When Colin Chapman unveiled Graham Hill’s futuristic Lotus 49B with its innovative wings at the 1968 Monaco grand prix, he changed the face of motor racing forever; well he almost did. Since that summer day in Monaco, wings and other aerodynamic devices have been used on road and race cars galore, but there’s always been one form of motorsport that’s never made use of these aerodynamic aids: motorcycle racing.
That’s not to say that people haven’t tried to make wings work on bikes, however. Mike Hailwood’s 1980 Suzuki RG500 Isle of Man TT bike used small wings (also known as strakes and winglets) either side of the fairing to keep the front wheel down - essential on the undulating Manx circuit - and eccentric physicist Rodger Vincent Freeth went the whole hog and fitted Formula 1-inspired wings to his 1977 Yamaha TZ750. Neither design proved to be very effective.
After those unsuccessful experiments, wings were virtually forgotten about in the world of motorcycle racing. So you can imagine the press’ surprise when Ducati unveiled a Desmosedici with a small set of winglets at the 2010 German grand prix. With that, wings were officially back, and from that day on Ducati and Yamaha have continued to experiment with these aerodynamic devices, even if the results have been questionable. For example, Ducati believes that its specially designed winglets create enough downforce to stop the bikes from wheeling down the straights, thus allowing the riders to get on the power earlier and harder. Whereas other teams like Yamaha have expressed that the difference on the YZF-R1 is negligible, with rider Valentino Rossi stating that he didn’t ’feel a difference’ at the recent 2016 Sepang winter test.
Regardless of the measurable effects, Ducati has decided to plough on with the technology. In fact, for 2016, the Bologna-based team has gone a bit mad, adding a second set of painted winglets to the bike. There’s no doubt that they look absolutely incredible, but there are serious concerns about their safety. For one, the wings might cause harm if riders touch one another at high speed, a regular occurrence in GP racing. And secondly, some riders have already complained that last year’s Ducatis generated ‘dirty air’, making slip-streaming dangerous. Sprouting larger wings is only going to be make these problems worse.

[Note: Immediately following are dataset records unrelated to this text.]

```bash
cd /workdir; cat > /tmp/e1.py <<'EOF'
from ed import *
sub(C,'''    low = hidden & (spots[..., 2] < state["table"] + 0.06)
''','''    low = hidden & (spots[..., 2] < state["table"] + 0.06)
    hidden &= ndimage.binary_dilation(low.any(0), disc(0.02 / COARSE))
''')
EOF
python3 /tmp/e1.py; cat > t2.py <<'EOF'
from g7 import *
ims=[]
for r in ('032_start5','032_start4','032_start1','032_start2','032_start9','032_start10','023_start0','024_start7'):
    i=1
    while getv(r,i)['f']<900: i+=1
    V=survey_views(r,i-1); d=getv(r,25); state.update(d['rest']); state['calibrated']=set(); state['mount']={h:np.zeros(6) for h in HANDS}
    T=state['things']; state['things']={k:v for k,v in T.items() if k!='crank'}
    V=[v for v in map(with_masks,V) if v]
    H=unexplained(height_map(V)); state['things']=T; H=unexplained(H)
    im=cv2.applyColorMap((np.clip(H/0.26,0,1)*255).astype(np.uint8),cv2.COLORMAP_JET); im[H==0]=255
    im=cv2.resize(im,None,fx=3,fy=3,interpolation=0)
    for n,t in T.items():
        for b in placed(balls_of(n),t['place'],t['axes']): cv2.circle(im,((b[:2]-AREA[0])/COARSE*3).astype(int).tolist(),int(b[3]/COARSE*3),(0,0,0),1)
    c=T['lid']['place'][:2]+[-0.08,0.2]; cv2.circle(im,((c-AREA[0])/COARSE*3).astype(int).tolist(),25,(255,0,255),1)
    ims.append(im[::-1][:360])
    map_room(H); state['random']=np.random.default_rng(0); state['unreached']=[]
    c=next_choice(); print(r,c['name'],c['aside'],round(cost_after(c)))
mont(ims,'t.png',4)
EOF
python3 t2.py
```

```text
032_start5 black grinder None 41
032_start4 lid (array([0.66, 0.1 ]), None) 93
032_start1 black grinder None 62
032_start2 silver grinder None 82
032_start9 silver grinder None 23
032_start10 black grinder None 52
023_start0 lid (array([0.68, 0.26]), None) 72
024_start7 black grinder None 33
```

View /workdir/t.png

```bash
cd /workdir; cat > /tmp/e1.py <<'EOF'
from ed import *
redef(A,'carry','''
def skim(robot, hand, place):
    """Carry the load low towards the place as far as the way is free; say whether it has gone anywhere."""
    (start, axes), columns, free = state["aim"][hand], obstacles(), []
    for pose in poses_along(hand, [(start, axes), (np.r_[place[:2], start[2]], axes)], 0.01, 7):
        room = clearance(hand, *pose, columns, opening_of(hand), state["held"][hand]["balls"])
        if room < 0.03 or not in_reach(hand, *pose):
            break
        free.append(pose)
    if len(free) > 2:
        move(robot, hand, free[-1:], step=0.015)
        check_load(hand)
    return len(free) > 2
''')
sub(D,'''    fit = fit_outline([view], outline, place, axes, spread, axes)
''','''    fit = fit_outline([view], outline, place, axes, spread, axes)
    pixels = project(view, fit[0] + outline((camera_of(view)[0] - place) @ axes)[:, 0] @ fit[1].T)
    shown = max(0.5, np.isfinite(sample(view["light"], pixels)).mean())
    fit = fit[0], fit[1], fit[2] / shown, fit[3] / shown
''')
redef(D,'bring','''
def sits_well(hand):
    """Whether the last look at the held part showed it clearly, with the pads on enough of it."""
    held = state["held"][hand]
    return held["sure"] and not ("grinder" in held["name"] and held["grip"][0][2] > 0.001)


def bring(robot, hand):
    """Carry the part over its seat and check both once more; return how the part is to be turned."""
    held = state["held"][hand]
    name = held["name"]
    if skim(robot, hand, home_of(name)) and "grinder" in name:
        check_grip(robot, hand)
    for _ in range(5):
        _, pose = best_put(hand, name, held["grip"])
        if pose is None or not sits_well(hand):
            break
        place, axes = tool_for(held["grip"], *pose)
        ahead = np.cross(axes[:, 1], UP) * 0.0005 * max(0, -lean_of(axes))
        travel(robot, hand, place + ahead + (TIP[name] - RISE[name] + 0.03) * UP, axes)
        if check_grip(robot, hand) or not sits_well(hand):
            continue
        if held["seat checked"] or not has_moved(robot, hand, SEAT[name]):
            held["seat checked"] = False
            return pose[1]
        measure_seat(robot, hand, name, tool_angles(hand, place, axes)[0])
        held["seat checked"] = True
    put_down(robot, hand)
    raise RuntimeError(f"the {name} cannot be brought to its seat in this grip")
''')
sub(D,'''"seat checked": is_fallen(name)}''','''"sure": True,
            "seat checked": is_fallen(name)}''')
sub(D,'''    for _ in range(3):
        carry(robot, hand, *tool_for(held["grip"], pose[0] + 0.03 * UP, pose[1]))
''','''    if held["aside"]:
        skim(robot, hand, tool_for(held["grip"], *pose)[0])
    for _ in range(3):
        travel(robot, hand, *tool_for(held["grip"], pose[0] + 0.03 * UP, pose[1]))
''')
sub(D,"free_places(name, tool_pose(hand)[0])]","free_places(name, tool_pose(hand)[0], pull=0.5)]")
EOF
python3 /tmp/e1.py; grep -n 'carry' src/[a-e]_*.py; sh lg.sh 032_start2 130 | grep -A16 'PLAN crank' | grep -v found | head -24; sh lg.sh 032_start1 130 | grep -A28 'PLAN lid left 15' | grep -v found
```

For the time being these wings are legal which, on the face of it, is great news because we love seeing innovative developments in motorsport. But then again, one of the things that we love about motorcycle racing is the ‘rubbing is racing’ attitude of the racers and the epic high speed duels. If these new wings reduce overtaking, and create fewer opportunities for battles, we’d rather do without.
What do you think, CTzens? Do you want to see wings on bikes or is this a step backwards?